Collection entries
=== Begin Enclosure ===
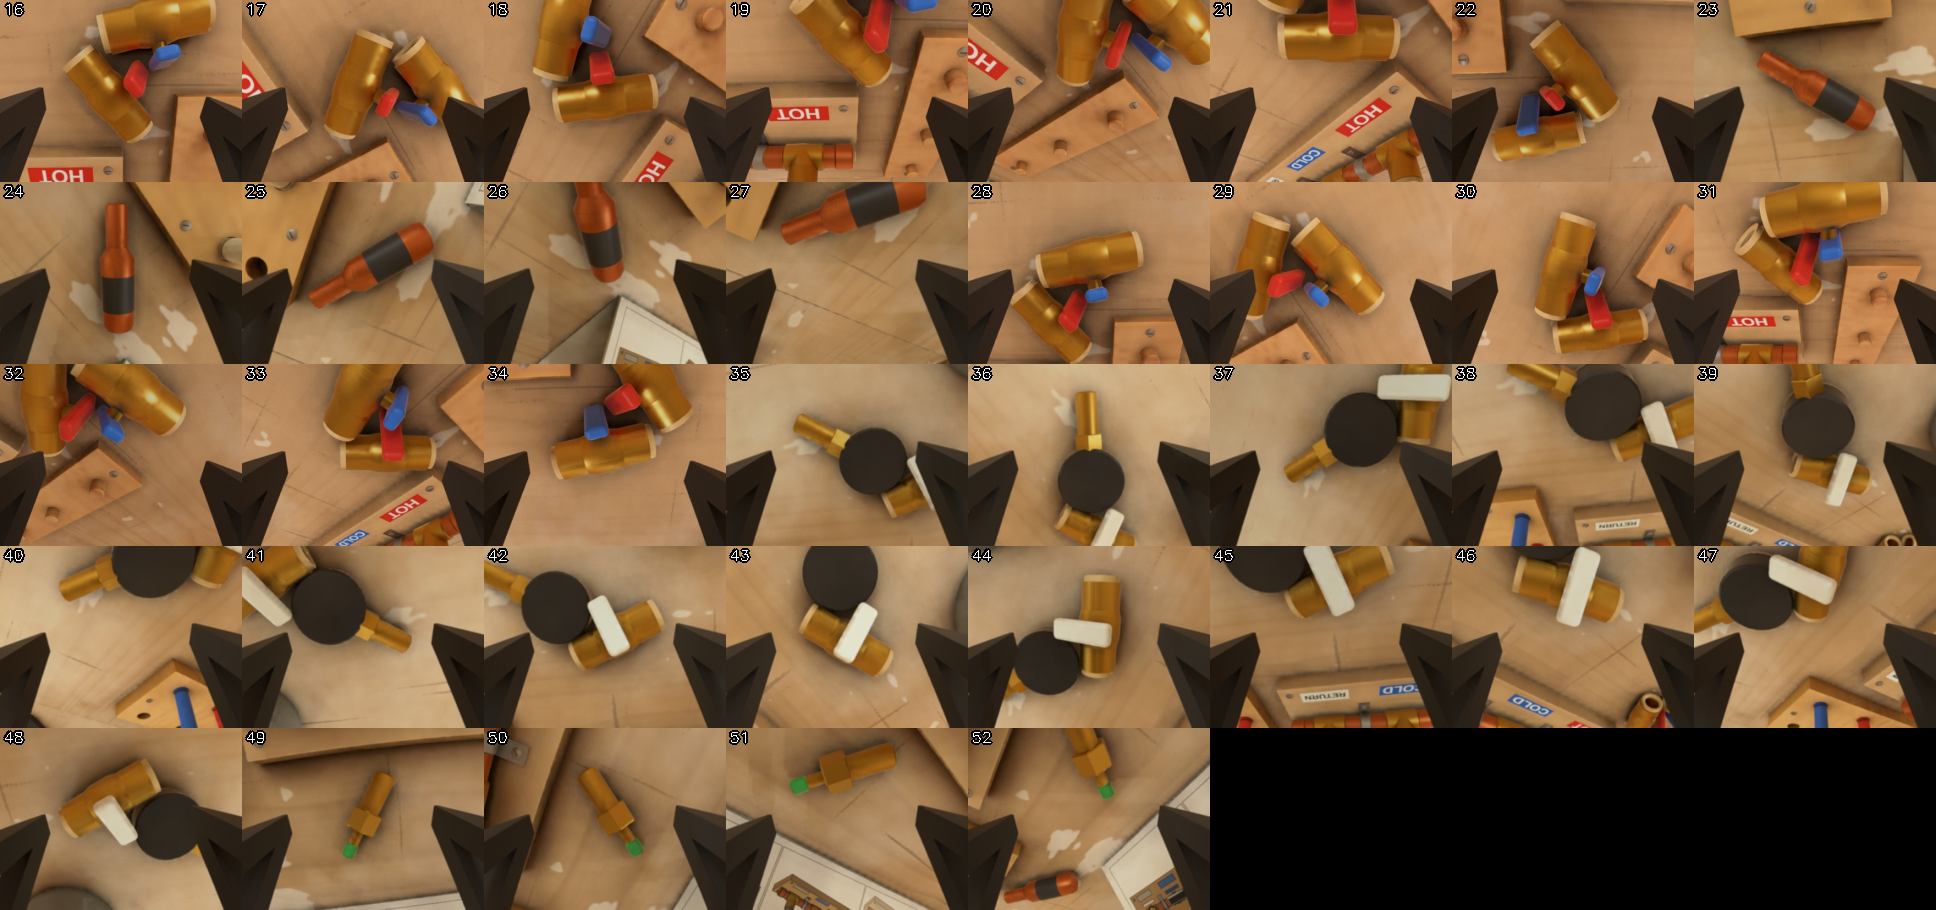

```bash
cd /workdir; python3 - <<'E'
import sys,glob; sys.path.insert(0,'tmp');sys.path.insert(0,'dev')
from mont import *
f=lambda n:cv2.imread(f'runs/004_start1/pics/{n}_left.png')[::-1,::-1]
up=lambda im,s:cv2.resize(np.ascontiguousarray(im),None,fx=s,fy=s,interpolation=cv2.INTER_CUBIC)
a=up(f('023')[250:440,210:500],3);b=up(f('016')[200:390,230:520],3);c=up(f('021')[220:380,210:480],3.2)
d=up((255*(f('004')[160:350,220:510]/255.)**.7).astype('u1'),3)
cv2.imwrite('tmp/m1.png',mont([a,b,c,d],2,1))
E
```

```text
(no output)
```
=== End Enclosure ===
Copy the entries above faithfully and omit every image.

```bash
cd /workdir; python3 - <<'E'
import sys,glob; sys.path.insert(0,'tmp');sys.path.insert(0,'dev')
from mont import *
f=lambda n:cv2.imread(f'runs/004_start1/pics/{n}_left.png')[::-1,::-1]
up=lambda im,s:cv2.resize(np.ascontiguousarray(im),None,fx=s,fy=s,interpolation=cv2.INTER_CUBIC)
a=up(f('023')[250:440,210:500],3);b=up(f('016')[200:390,230:520],3);c=up(f('021')[220:380,210:480],3.2)
d=up((255*(f('004')[160:350,220:510]/255.)**.7).astype('u1'),3)
cv2.imwrite('tmp/m1.png',mont([a,b,c,d],2,1))
E
```

```text
(no output)
```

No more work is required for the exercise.